1月2日(水)
朝、受験勉強の娘を残し、春日部の実家に行き、そこから東武伊勢崎線に乗って両親とともに浅草寺へ初詣。
40年来続いている杉江家の年始行事であるけれど、小学校高学年からつい数年前まで嫌で嫌でしょうがない行事でもあった。初詣も両親と過ごすことも面倒で、退屈で、鬱陶しいだけだった。
それがどうしたことか今では一年で最も愛おしい日となり、心待ちにしている。青空の下、仲見世商店街の行列に並んでお詣りし、凶ばかりのおみくじを引いて、セキネで肉まんとシュウマイを買う。やげん堀で一味を、舟和で芋羊羹を手にし、つるやで鰻重を父親からご馳走になり、雷おこしを買って帰る。
毎年毎年まったく同じことをしており、それもまた以前は苦々しいことだったのに今は心底うれしい。変化しないことを忌み嫌っていた若い頃と変化なきことに安心を感じる年齢になったということなのだろうか。

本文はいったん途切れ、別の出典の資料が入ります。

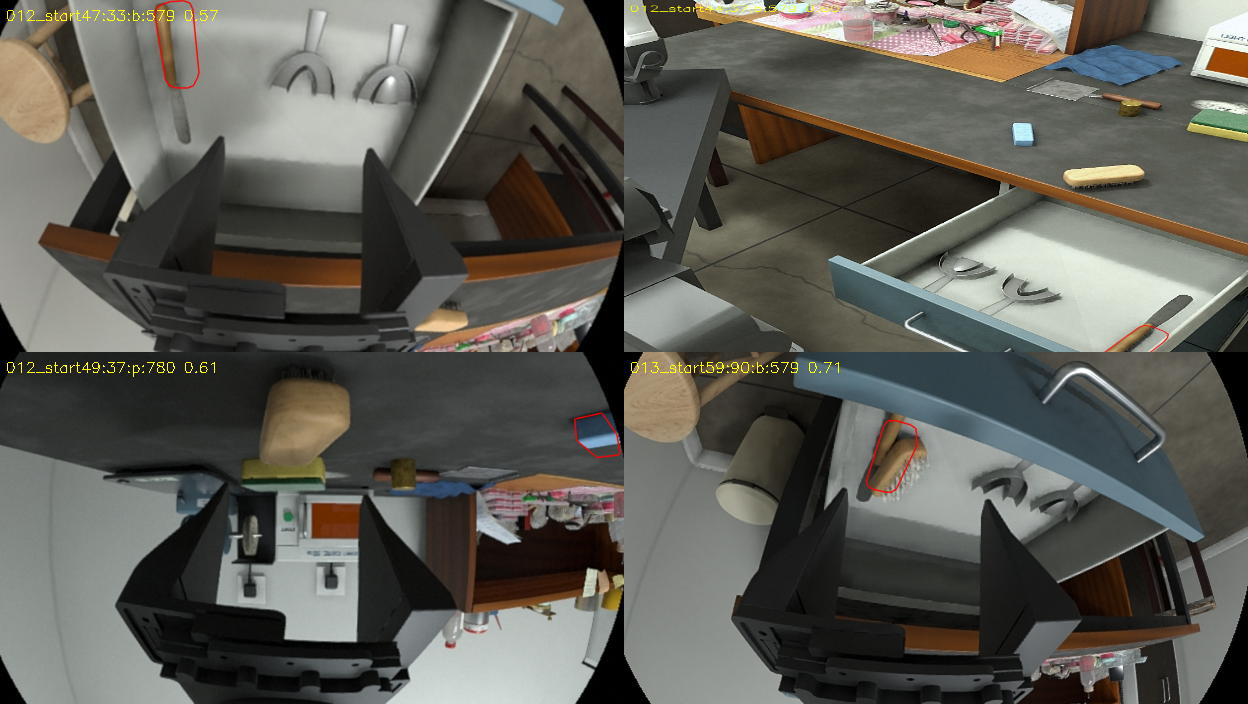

あと数年で傘寿となる母親が、鰻が苦手なので天ぷら定食を食べながら耳が遠くなりつつある父親の耳に口を寄せ、声をかける。
「お父さん、幸せだね。家族で浅草にお詣り来て、美味しいもの食べられて。あと何年来られるかね」
その母親はお賽銭を投げた後、なかなかお寺から出てこないと思ったら、行列に並んで我が娘のために合格守を買ってくれていた。